Edebi Şahsiyetler

Hurşid Banu Natevan Kimdir, Hayatı, Eserleri, Hakkında Bilgi

Hurşid Bânû Nâtevan (1830-1897) Azerbaycanlı kadın şair ve yönetici.

15 Ağustos 1830’da Karabağ’ın Şuşa şehrinde doğdu. Baba tarafından Karabağ’ın meşhur hâkimi İbrahim Halil Han’ın, anne tarafından Gence hâkimi Cevad Han’ın torunudur. Bundan dolayı halk arasında “Han Kızı” adıyla meşhur olmuştur.

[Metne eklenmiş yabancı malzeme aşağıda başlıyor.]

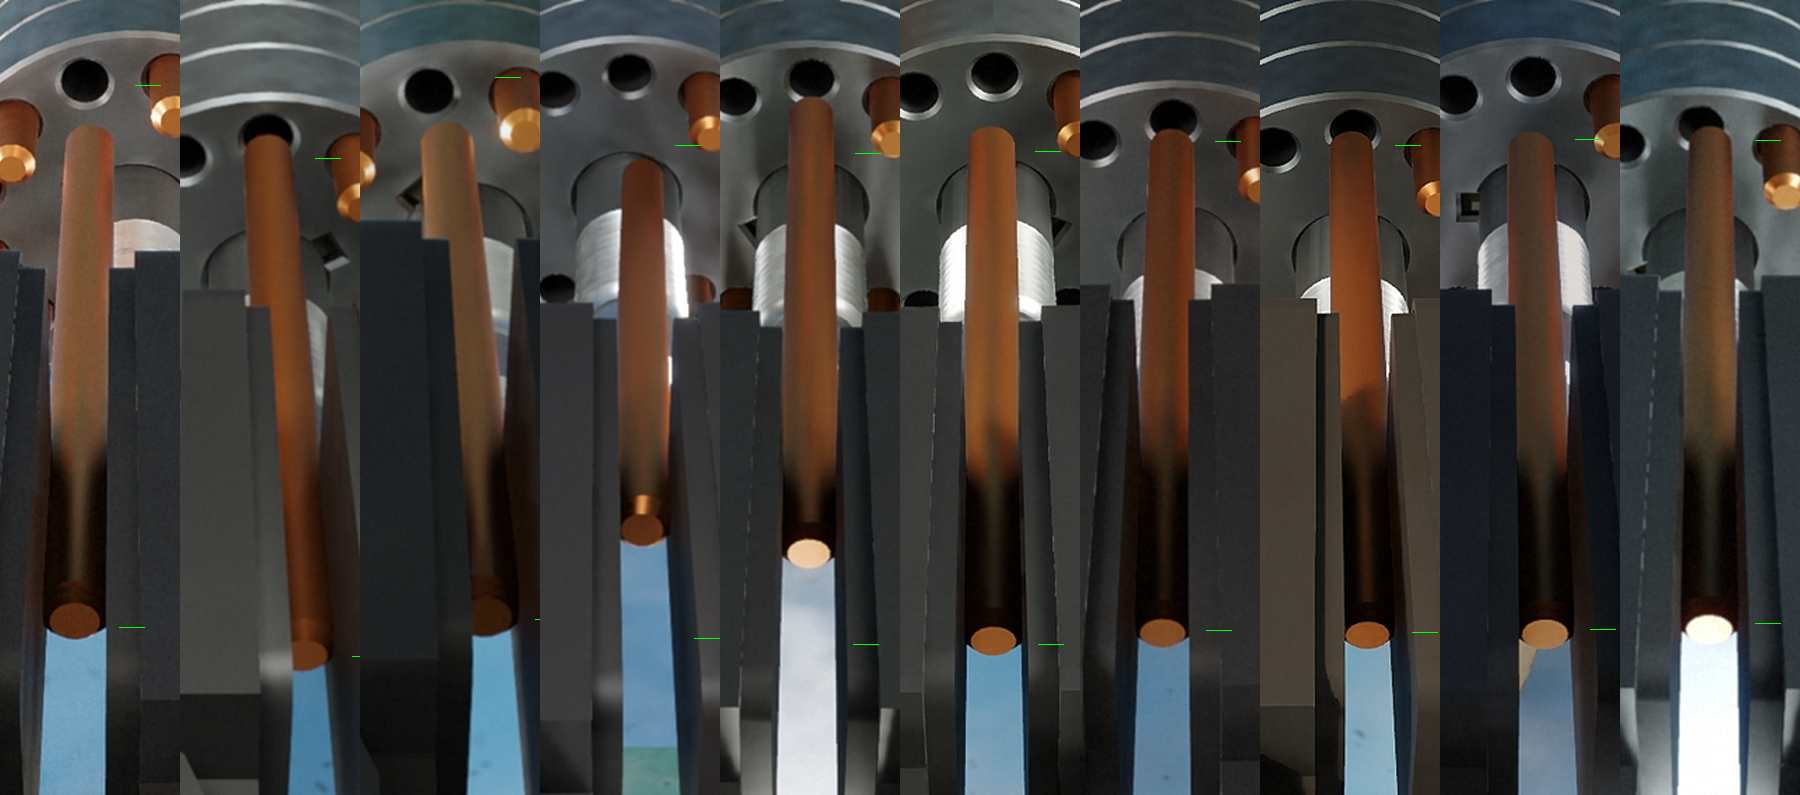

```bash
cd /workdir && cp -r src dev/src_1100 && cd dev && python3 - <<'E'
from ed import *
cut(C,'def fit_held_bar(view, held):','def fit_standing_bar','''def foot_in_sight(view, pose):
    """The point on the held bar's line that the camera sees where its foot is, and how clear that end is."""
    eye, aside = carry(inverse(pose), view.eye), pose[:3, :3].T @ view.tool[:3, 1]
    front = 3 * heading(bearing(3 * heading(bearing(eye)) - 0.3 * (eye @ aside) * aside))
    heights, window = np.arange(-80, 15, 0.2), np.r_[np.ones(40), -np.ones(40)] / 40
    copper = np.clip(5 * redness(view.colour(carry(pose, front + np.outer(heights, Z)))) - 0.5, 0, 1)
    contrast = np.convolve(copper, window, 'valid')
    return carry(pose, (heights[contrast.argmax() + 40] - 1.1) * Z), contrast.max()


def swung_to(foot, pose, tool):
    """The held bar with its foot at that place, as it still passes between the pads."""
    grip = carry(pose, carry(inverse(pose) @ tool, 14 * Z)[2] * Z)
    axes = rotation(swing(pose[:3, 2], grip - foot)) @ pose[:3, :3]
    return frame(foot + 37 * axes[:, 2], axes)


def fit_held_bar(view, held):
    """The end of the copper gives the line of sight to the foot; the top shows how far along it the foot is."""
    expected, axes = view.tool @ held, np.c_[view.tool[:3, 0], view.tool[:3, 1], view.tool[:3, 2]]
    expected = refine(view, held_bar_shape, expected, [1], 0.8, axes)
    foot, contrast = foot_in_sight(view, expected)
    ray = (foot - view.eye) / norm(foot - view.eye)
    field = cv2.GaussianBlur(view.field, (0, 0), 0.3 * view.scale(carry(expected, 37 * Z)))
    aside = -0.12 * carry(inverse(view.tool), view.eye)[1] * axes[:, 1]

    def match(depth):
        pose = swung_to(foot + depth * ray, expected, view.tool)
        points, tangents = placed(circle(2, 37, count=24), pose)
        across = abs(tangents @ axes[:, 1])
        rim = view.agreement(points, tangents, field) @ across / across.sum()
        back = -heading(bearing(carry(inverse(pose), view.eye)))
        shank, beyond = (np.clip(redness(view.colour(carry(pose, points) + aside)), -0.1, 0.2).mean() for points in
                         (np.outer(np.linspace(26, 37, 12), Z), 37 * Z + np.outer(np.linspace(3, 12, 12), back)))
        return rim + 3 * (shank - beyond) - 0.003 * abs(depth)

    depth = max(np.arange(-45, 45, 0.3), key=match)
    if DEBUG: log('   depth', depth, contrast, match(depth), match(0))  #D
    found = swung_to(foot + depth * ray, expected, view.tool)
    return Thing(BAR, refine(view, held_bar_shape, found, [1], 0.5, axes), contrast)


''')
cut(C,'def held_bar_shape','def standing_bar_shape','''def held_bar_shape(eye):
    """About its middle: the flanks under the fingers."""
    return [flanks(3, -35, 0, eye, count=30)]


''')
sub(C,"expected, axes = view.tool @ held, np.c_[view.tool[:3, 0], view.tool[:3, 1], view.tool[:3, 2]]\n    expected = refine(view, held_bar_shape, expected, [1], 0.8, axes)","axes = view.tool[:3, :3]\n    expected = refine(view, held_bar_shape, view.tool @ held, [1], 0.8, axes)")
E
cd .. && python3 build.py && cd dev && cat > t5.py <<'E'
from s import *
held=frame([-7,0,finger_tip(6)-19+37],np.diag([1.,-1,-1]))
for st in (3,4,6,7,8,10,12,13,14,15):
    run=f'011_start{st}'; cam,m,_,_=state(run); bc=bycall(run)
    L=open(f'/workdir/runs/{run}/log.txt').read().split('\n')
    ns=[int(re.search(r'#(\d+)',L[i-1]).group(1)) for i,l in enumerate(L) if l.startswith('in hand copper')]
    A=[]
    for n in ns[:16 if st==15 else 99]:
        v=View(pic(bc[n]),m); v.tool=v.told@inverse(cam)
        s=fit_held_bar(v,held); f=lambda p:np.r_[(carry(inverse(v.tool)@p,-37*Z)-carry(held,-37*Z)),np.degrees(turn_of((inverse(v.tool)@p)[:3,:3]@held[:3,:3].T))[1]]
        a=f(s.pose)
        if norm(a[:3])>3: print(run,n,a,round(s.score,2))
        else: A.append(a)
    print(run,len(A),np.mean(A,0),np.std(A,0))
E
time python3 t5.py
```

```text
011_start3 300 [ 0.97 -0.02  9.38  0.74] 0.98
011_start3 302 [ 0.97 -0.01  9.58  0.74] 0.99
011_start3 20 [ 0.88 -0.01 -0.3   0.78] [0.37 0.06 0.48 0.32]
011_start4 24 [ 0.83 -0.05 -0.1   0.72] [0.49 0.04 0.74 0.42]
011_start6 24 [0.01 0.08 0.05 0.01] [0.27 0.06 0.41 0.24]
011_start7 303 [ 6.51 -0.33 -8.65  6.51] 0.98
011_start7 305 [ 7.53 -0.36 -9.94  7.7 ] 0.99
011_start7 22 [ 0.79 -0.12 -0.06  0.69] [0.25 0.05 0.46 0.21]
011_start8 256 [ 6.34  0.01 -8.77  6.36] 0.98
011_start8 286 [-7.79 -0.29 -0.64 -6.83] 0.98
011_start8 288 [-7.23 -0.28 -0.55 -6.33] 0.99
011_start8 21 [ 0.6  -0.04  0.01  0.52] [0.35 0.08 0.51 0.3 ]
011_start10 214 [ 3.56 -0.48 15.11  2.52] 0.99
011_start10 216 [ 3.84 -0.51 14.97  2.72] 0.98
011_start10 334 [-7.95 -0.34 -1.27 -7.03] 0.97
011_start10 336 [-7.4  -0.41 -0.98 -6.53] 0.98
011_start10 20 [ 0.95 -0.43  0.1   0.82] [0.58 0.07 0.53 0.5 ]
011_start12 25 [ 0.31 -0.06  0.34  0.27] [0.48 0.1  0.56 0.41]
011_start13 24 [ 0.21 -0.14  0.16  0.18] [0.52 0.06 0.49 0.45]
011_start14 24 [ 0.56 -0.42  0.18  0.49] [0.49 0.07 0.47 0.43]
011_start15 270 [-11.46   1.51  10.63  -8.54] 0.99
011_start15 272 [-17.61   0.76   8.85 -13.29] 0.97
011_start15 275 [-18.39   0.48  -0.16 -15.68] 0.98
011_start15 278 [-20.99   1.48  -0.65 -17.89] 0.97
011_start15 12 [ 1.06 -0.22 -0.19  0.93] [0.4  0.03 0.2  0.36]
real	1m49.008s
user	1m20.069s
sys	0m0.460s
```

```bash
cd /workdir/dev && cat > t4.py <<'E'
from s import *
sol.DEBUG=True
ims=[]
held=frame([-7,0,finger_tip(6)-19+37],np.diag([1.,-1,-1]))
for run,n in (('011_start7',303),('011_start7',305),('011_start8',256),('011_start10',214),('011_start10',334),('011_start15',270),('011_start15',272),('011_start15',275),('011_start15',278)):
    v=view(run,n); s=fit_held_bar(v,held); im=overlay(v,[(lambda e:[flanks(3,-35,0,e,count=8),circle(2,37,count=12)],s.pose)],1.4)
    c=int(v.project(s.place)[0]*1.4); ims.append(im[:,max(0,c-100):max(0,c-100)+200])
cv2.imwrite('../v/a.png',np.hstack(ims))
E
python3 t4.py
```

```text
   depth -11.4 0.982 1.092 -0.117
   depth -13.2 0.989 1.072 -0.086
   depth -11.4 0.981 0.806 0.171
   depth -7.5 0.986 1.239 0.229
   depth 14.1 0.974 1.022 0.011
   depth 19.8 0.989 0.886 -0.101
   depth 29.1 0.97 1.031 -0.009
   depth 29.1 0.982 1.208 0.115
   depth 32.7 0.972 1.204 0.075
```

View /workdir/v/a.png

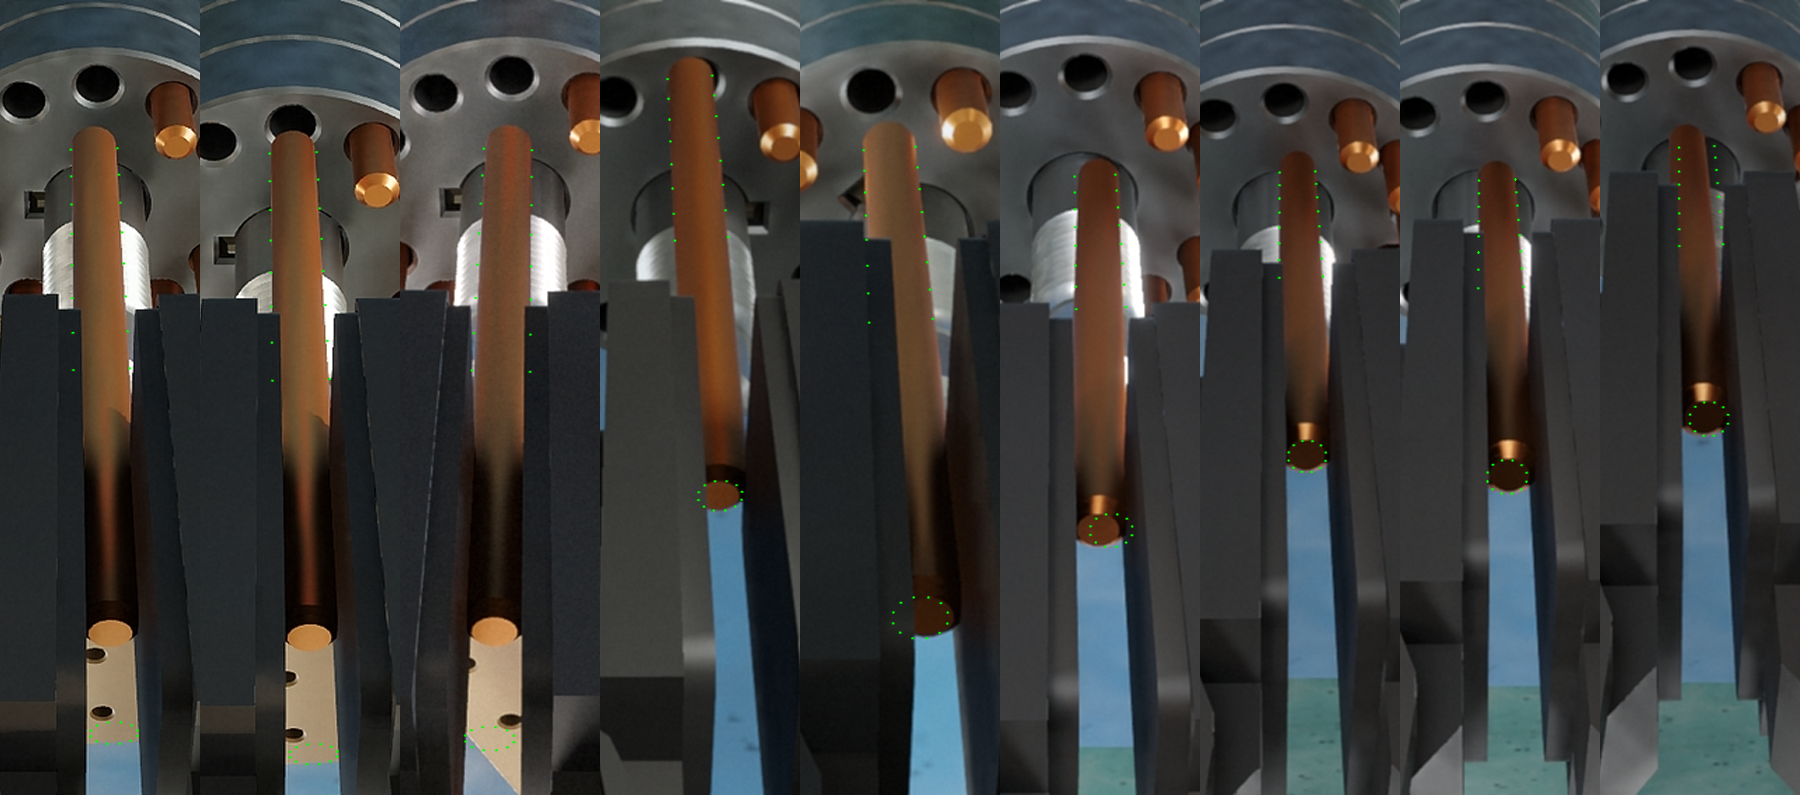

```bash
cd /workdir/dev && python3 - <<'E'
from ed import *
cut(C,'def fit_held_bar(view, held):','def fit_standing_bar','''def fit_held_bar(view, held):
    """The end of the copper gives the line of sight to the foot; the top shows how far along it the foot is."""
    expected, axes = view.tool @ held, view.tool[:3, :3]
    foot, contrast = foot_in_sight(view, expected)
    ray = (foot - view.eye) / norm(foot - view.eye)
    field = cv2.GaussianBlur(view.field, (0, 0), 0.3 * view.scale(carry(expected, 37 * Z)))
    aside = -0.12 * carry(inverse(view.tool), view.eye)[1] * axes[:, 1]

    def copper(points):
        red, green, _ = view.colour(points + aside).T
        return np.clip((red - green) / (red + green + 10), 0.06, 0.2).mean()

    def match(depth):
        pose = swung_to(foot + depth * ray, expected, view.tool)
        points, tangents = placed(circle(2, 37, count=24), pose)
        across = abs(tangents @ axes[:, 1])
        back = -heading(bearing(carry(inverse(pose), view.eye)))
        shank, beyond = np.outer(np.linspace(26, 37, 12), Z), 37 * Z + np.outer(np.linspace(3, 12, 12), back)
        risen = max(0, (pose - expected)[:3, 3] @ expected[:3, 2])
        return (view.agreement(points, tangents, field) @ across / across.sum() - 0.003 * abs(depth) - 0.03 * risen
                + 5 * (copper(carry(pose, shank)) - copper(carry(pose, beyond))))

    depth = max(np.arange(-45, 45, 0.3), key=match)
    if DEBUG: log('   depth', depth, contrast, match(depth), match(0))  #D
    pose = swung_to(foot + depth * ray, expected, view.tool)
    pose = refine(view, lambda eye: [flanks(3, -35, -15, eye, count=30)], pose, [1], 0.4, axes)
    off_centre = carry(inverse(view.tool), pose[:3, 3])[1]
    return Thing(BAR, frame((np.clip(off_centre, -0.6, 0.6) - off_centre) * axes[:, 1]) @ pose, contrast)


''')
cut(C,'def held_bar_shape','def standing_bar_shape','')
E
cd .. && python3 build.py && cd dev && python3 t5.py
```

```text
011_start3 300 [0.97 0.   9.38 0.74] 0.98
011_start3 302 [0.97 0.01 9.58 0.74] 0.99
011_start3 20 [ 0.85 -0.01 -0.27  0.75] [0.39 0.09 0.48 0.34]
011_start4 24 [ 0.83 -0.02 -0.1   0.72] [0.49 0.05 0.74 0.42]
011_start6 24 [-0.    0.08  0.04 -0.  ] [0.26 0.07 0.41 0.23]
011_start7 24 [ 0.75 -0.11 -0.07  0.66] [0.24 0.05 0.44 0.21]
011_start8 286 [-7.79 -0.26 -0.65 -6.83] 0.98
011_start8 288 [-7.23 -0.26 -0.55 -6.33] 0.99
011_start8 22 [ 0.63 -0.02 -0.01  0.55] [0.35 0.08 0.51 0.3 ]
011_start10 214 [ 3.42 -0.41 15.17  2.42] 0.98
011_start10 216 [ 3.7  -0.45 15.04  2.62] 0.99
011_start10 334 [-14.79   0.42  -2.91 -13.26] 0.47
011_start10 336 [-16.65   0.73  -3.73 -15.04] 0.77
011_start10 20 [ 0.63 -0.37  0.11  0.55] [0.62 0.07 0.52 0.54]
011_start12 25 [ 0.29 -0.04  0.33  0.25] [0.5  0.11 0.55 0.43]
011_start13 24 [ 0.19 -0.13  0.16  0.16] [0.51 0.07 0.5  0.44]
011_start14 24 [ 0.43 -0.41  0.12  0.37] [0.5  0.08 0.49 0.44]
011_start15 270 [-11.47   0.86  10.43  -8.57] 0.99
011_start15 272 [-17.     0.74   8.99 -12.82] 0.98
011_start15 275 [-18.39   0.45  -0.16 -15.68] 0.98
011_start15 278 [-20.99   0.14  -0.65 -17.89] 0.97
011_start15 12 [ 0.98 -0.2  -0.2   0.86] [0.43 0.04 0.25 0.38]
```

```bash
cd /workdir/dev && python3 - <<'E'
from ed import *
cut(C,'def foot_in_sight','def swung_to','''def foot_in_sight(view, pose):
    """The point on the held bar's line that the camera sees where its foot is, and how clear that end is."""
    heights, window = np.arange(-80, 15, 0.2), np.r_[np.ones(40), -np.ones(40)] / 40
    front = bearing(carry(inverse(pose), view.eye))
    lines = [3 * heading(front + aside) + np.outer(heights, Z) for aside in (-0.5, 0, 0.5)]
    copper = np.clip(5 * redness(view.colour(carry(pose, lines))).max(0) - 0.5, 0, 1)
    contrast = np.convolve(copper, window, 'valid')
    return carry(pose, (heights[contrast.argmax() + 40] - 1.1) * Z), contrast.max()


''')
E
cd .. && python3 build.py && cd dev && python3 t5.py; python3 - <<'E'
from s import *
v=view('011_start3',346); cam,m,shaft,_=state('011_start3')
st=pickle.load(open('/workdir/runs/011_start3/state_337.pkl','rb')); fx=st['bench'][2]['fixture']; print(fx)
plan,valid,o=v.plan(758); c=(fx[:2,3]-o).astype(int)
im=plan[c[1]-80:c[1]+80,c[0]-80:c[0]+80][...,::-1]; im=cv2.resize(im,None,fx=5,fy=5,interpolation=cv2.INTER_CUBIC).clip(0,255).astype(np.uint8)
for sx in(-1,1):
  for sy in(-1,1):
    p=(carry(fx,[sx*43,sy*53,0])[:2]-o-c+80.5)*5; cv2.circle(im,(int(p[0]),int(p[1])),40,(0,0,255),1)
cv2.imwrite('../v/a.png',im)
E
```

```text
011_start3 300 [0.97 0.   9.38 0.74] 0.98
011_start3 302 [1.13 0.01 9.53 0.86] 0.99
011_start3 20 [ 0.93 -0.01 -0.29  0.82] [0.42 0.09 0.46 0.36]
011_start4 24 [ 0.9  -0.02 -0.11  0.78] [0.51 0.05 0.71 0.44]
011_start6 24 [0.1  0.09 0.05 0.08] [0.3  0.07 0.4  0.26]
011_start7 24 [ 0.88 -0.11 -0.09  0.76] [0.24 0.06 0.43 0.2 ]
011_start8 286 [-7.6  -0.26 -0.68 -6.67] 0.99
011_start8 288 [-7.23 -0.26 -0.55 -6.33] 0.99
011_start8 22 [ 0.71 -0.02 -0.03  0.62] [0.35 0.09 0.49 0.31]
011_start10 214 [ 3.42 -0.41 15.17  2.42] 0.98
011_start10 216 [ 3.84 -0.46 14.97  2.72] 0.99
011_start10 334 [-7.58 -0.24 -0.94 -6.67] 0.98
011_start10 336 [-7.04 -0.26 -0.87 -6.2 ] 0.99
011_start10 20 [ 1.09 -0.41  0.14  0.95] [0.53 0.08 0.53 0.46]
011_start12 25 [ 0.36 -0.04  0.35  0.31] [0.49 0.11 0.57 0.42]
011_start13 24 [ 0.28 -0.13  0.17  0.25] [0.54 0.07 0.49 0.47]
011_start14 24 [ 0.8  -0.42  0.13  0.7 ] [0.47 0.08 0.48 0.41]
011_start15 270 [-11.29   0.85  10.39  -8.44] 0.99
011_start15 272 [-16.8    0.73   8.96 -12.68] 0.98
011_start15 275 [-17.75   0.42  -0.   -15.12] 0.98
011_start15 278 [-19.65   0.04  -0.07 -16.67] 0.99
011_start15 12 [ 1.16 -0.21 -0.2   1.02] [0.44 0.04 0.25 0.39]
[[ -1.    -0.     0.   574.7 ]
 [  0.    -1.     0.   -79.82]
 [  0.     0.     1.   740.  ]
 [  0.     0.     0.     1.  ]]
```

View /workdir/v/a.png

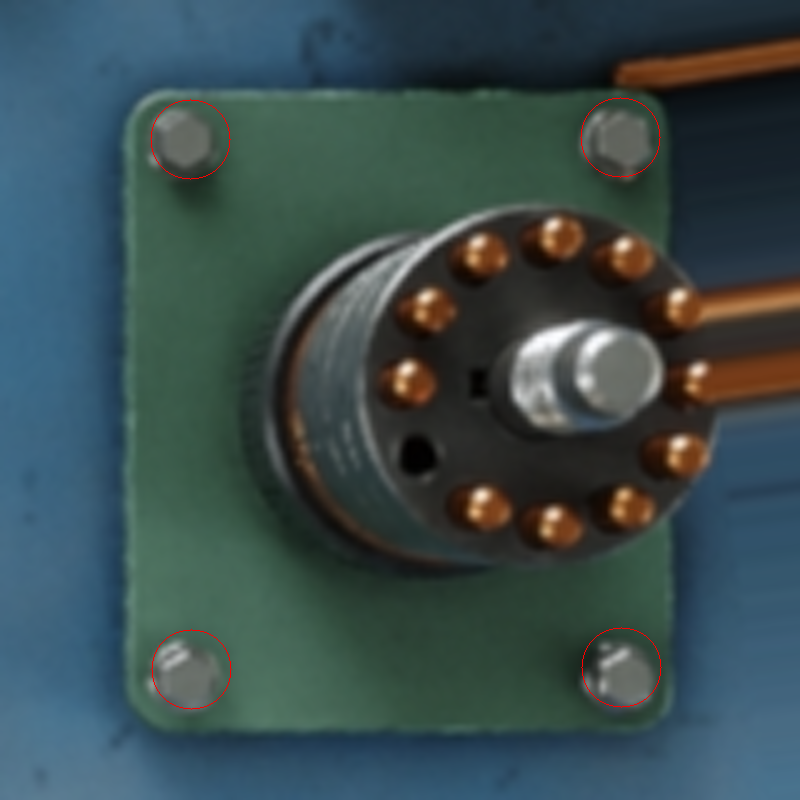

Hurşid Bânû halası Gevher Hanım’ın yanında yetişti; özel hocalardan Arapça, Farsça öğrendi, dinî ve edebî ilimleri tahsil etti. Babası Mehdigulu Han’ın ölü­münden (1845) sonra Karabağ Hanlığfnın meşru vârisi olarak hanlığı yönetmeye başladı. Karabağ Hanlığı’nın hükmî şah­siyeti ve veraset meseleleriyle ilgili işle­riyle uğraşmak üzere gittiği Tiflis’te Rus yöneticilerin zihniyeti ve emelleri hakkın­da yakından bilgi edindi. Kendisini devam­lı göz altında bulunduran Ruslar’ın ter­tibiyle. Ruslar’ın hizmetinde bir general olan Dağıstanlı Hasay Han Üsmiyev’le ev­lendirildi (1850). Bu meselede Tiflis’te ta­nıştığı Mirza Feth Ali Ahundzâde’nin de rolü olduğu söylenmektedir. Hasay Han’­dan bir süre sonra ayrılarak (1860) Karabağlı bir seyyidle evlendi. Hayatının bü­yük bir kısmını Şuşa’da eşinin de teşvik ve desteğiyle daha çok hayır işleriyle uğraşa­rak geçiren Hurşid Bânû 2 Ekim 1897’de vefat etti. Şuşa’da “İmaret” adı verilen yerde defnedildi. Yoksullara ve muhtaç­lara yardım edip şefkat göstermesi halk arasındaki itibarını arttırmış, bu sebeple onun keramet sahibi olduğuna bile ina­nılmıştır. 6 km. uzaklıktaki îsâ Bulağı de­nilen yerden Şuşa’ya içme suyu getirmek için yaptırdığı kemer ve su yoluna halk “Han Kızı Bulağı” diyerek onun adını ebedîleştirmiştir.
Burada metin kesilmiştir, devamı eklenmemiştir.